Even though New York is a reasonably compact city, with millions of daily commuters within easy bicycle range of work, most still choose to ride in cars or subways instead of pedaling their own way. There are, of course, many social and infrastructural reasons for this, but in some cases it may also be a reasonable fear of death which is discouraging some from strapping on a helmet and braving their balance.
The riders on Sunday’s memorial ride are hoping to change all of that, eventually, but in the meantime they enjoyed a comfortable ride through several boroughs under an unusually warm January sun.
“I can’t believe I just went through Queens and Brooklyn,” smiled Turner, as the group paused at the base of the Williamsburg Bridge, around the ghost bike for “Bronx” Jonathan Neese, a well-known and well-liked 34-year-old bicycle messenger killed on his way to Manhattan last August 12. “The route we took was some of the best shortcuts through every neighborhood.”
Indeed, threading their way through South Jamaica, Ozone Park, East New York, Brownsville, Canarsie, New Lots, Crown Heights, and Bedford-Stuyvesant was a gathering crew of urban explorers, wearing helmets. The streets of this city, it’s been famously said, contain 8 million stories per day, and if you look back historically the number only gets bigger and each detail more exotic.
Certainly there are millions of ways to theme a tour of this great metropolis, and even if you went on all of those tours, still probably a story or two would go untold. For instance, as the group took New York Avenue north to Fulton Street, then jogged over to Marcy Avenue – a street co-named for Gardner Taylor, pastor of the Concord Baptist Church – the journey managed to conjure up other historical memories for Professor Turner, aka Supreme Master, who teaches anthropology at Manhattan’s Columbia University graduate school, and operates Mr. T’s Servicecenter #II in St Albans, Queens.

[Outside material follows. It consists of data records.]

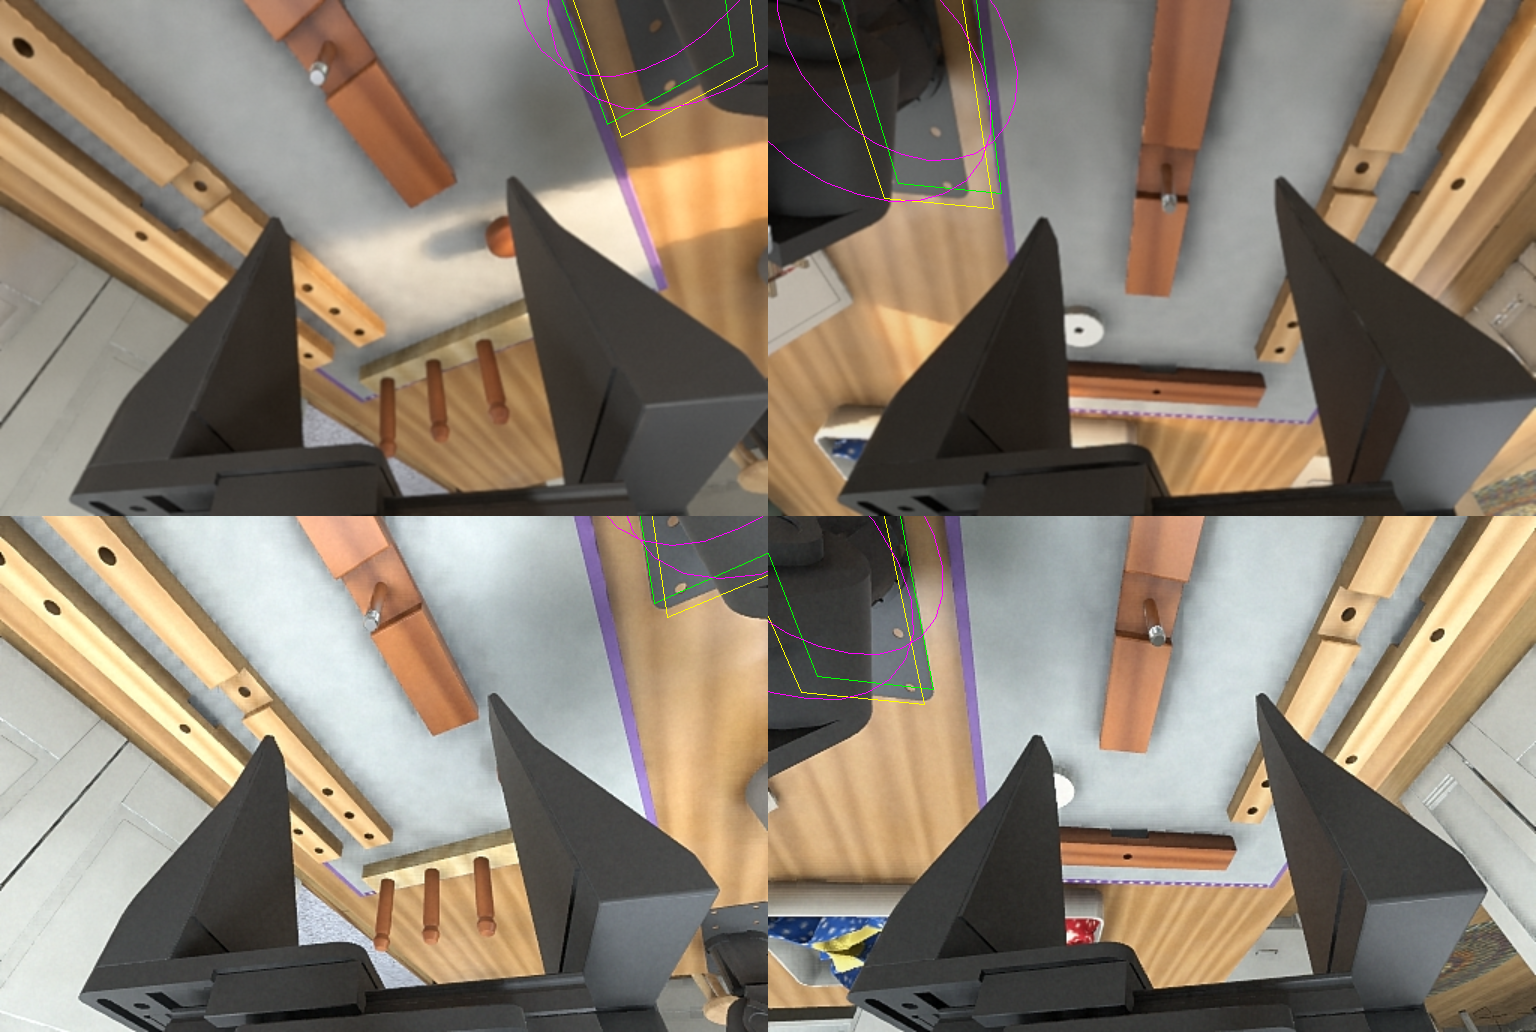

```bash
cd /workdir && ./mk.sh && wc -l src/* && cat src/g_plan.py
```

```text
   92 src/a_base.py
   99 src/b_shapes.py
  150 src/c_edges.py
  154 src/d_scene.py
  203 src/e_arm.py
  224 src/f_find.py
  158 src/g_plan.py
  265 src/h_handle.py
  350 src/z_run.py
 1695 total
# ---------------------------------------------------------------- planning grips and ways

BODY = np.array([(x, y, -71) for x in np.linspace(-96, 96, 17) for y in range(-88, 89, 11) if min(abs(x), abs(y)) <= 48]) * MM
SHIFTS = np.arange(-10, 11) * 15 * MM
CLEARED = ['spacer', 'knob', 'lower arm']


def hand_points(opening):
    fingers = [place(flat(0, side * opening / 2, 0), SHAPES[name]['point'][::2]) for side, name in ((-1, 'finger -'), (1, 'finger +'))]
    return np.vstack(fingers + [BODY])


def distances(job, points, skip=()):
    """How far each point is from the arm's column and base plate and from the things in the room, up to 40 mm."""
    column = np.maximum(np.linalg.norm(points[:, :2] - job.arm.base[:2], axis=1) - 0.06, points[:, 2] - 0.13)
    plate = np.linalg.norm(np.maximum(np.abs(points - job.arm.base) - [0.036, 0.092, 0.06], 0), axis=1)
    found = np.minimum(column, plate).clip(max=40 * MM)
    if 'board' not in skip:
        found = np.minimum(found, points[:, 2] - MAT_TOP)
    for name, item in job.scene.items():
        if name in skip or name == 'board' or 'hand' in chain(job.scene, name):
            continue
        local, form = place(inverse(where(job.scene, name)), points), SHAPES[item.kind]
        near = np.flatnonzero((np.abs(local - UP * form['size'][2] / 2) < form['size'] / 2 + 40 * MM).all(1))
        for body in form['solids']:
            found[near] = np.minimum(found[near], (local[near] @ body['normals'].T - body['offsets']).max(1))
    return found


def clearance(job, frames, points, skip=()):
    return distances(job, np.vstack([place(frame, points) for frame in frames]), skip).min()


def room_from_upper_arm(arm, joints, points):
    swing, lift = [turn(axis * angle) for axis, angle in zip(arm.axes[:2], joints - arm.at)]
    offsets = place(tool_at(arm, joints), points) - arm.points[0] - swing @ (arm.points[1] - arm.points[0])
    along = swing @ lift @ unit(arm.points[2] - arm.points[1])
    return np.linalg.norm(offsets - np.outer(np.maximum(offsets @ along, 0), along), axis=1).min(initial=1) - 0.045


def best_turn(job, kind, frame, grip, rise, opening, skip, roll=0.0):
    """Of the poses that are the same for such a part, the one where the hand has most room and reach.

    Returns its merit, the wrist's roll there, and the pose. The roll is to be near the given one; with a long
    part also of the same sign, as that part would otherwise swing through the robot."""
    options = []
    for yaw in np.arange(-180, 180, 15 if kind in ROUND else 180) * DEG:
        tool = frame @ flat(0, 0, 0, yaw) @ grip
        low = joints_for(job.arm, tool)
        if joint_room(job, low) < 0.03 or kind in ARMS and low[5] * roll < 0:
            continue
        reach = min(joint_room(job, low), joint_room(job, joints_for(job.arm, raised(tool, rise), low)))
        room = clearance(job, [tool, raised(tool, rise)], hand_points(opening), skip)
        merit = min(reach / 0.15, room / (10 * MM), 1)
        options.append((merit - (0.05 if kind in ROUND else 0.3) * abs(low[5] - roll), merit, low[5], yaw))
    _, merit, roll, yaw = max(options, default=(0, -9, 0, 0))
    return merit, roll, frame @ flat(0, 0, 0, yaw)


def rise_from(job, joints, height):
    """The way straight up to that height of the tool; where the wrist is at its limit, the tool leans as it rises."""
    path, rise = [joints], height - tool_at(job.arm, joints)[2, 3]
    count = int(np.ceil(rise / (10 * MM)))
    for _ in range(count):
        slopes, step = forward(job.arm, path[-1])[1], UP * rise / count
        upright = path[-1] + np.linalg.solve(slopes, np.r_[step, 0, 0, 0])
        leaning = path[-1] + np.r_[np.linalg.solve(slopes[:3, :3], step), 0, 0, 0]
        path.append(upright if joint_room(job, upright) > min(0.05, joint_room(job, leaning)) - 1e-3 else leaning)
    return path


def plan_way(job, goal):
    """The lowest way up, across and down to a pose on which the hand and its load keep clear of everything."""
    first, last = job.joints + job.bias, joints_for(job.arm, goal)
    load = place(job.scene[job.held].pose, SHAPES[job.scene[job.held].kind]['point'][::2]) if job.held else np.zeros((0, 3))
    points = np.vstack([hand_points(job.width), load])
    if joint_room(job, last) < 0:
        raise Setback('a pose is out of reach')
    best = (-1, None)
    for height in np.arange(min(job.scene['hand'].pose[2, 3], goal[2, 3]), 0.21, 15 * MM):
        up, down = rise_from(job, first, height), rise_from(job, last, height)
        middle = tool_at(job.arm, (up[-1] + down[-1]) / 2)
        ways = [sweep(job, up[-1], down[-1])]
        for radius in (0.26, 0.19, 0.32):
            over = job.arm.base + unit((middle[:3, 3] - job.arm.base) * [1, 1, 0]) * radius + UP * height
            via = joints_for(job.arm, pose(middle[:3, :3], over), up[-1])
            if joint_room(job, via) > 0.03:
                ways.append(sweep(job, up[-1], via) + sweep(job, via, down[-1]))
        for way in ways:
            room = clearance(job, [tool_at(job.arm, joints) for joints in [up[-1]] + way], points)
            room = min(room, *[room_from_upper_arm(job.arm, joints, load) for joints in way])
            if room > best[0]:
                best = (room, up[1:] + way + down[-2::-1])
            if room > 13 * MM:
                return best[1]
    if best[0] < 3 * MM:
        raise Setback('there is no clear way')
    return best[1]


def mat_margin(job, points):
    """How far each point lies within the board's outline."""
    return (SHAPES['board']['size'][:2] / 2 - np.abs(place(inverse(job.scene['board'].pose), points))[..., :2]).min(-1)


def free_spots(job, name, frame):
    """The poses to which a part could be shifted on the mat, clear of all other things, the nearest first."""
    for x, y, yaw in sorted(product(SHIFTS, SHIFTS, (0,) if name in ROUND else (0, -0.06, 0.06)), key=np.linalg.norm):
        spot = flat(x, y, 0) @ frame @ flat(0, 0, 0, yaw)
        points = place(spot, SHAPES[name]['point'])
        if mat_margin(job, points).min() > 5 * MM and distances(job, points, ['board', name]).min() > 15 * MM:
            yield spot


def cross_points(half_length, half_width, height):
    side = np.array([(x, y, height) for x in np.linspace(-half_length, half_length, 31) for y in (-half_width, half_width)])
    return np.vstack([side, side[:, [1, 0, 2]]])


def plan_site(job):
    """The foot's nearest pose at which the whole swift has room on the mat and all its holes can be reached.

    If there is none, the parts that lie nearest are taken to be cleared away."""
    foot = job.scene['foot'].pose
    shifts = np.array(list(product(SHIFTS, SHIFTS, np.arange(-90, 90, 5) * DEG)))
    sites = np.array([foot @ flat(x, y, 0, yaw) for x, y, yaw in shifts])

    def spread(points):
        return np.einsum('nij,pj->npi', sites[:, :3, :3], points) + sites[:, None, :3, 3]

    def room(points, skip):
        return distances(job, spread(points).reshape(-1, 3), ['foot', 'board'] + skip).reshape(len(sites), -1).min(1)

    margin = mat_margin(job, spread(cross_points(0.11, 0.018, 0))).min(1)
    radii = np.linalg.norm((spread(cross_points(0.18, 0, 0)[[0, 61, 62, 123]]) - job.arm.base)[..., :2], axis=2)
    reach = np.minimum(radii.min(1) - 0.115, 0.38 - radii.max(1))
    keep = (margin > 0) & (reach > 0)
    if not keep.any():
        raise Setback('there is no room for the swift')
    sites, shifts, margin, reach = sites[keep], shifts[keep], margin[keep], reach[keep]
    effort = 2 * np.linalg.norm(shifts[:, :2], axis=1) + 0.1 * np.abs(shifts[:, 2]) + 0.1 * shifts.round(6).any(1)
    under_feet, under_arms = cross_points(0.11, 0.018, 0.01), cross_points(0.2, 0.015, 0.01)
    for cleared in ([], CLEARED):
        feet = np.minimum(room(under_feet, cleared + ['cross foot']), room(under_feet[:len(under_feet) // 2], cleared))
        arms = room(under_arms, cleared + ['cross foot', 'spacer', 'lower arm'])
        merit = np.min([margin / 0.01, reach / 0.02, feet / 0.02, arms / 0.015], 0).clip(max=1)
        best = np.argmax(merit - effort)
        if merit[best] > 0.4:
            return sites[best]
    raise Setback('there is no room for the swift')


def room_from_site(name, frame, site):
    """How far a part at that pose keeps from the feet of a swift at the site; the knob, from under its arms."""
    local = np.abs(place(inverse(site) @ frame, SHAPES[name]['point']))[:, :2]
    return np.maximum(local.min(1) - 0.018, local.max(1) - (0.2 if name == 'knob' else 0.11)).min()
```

“Who’s ever heard of Major Taylor?” he asked the hardy pedalers, and most hadn’t.
It turns out that a century ago the fastest cyclist in the world was Major Taylor, the grandson of escaped slaves, who grew up in rural Indiana and rode his first professional race at Madison Square Garden. Millions of people pass by “The World’s Most Famous Arena” every day, and most surely don’t think of that little bit of bicycling history. Meanwhile, thanks to the artists who create the ghost bikes and the activists who go on memorial rides, the tragic stories of dead cyclists from the past two years are being remembered at busy intersections, at least so far.